In the spring of 2015, Apple made one of the most significant changes to its laptop line ever when it switched from scissor switch keyboards to its homegrown butterfly keyboard. But now, after five years, the butterfly keyboard is finally going away for good.
In a press release issued today, alongside an updated MacBook Pro 13, Apple senior director of Mac and iPad product marketing Tom Boger announced that “With these updates, our entire notebook lineup features the Magic Keyboard for the best typing experience ever on a Mac notebook,”and with one simple line, Boger ended a dark chapter in the MacBook’s timeline.
Even during its initial launch on the original 12-inch MacBook (and later on the 2016 MacBook Pro), Apple’s butterfly keyboard was a divisive feature. Its stiff and shallow key travel was a marked departure from the deeper and springier keys found on practically every other laptop at the time—both Mac and PC. And while those keys did allow Apple to reduce the thickness of its MacBooks while also creating a more visually appealing system with a keyboard that sat almost flush against the MacBook’s deck, the result for many was a much more uncomfortable typing experience.
But the bigger downside for MacBook users came later, when the switches on Apple’s butterfly keyboards started failing at twice the rate of its previous systems, causing MacBooks to miss keystrokes or mistakenly register double presses resulting in an often infuriating situation where Mac users simply couldn’t trust their laptop’s keyboard.
Later, after years of complaints, Apple finally acknowledged the issue and created a service program to repair a number of MacBooks with faulty keyboards. But in 2019, even after at least four different iterations, Apple still couldn’t prevent dust and other detritus from getting inside its butterfly keyboards and wreaking havoc. At that point, Apple’s butterfly keyboards seemed a joke with Apple announcing replacement programs for MacBook keyboards the same day new systems went on sale, while outlets like the Wall Street Journal posted interactive stories highlighting the absurdity of Apple’s ongoing keyboard issues.

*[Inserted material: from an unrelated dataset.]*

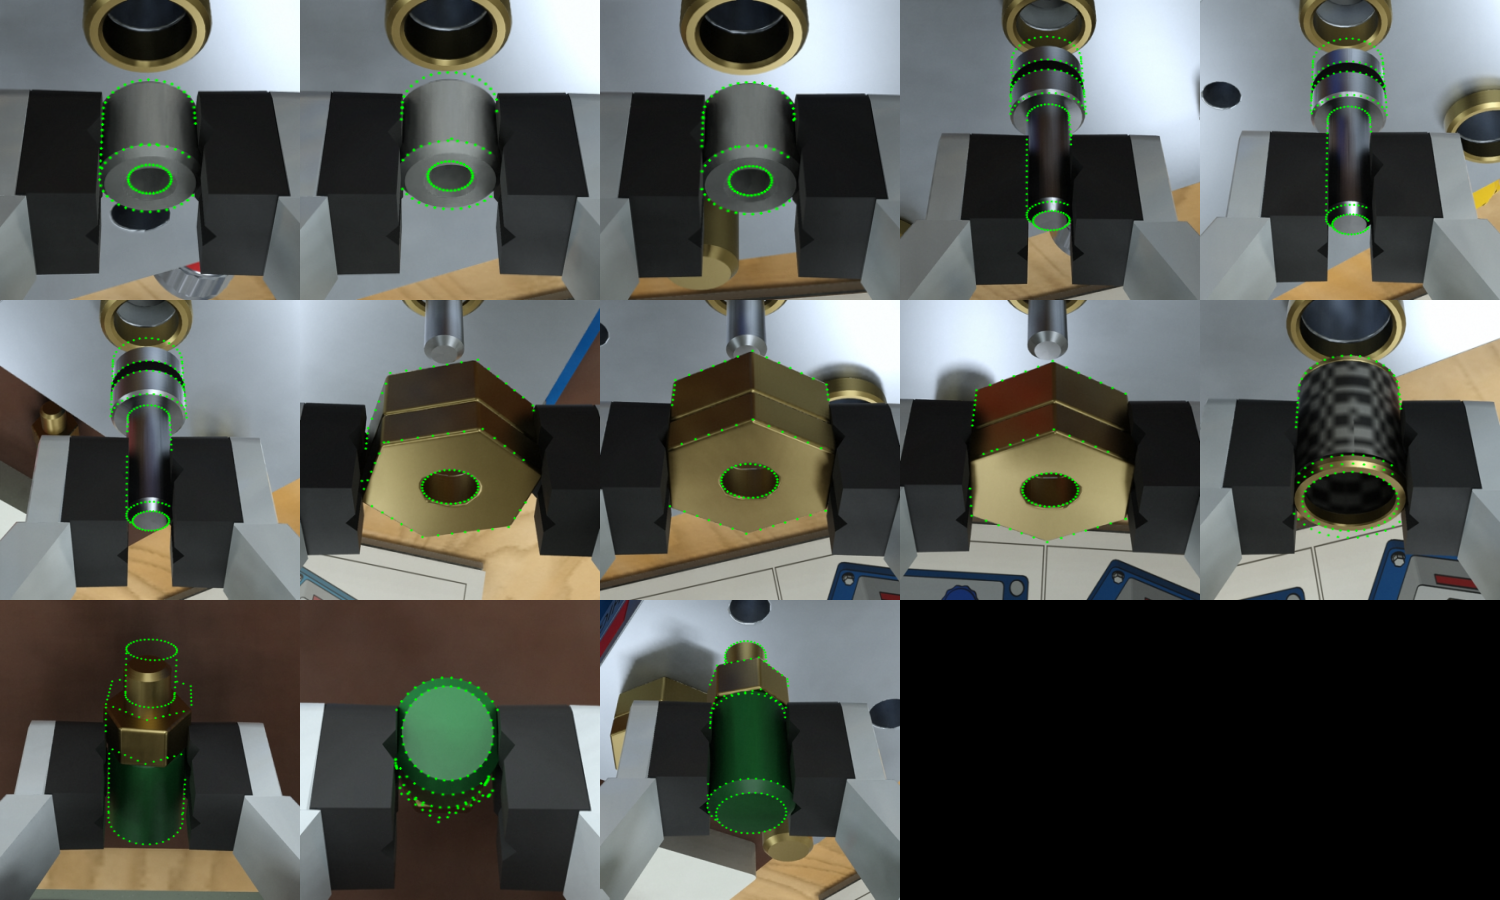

But then after almost five years, the MacBook Pro 16 came out featuring a more traditional scissor switch keyboard (which Apple calls the Magic Keyboard) instead of the butterfly switches Apple had been using, and it was like seeing the light at the end of the tunnel. From that day forward, it was clear that the butterfly keyboard’s days were numbered. And after updating the MacBook Air back in March and then MacBook Pro 13 today, Apple has finally deleted the butterfly keyboard from its entire laptop portfolio.
One interesting side note is that with Boger saying Apple’s Magic Keyboard was now available on every MacBook on sale today, he also signalled the death of the MacBook Pro 15. Before today, the MacBook Pro 15 and MacBook Pro 13 were the remaining systems that were still using a butterfly keyboard, but only the MacBook Pro 13 got an update, and with the MacBook Pro 15 now having been removed from Apple’s website, that leaves the MacBook Pro 16 as the only choice for Apple users who want a high-end portable computer.
For me, the strangest part about this saga is simply how long it lasted. I’ve heard countless stories of people who bought some of the last 2015 MacBook before Apple switched to butterfly keys and have felt trapped into holding onto those ageing systems, waiting and hoping for the day Apple would switch back. Towards the end, even big Hollywood names couldn’t help but voice their dissatisfaction with the state of Apple’s typing experience.
Taika Waititi jokes about what writers should be asking for in the next round of talks with producers: “Apple needs to fix those keyboards. They are impossible to write on. They’ve gotten worse. It makes me want to go back to PCs” #Oscars pic.twitter.com/vlFTSjCfZm— Variety (@Variety) February 10, 2020
And even today, I still haven’t meant a single person who actively liked Apple’s butterfly keyboards. Some detested them and switched to a Windows laptop, some were ambivalent, while most others simply tolerated the butterfly keyboards because they didn’t want to move away from Apple’s ecosystem. But not one ever said Apple’s butterfly keyboards were a major selling point for the MacBook line.
In the end, I think it’s overdue that we call the butterfly keyboard what it really was: a bad idea. Or at best, a good idea with mediocre execution, because even after several revisions, Apple never got it quite right.
Thankfully the nightmare is over, and we can boldly go forward into a future filled with more accurate and comfortable keyboards. That is something I think we can all be thankful for.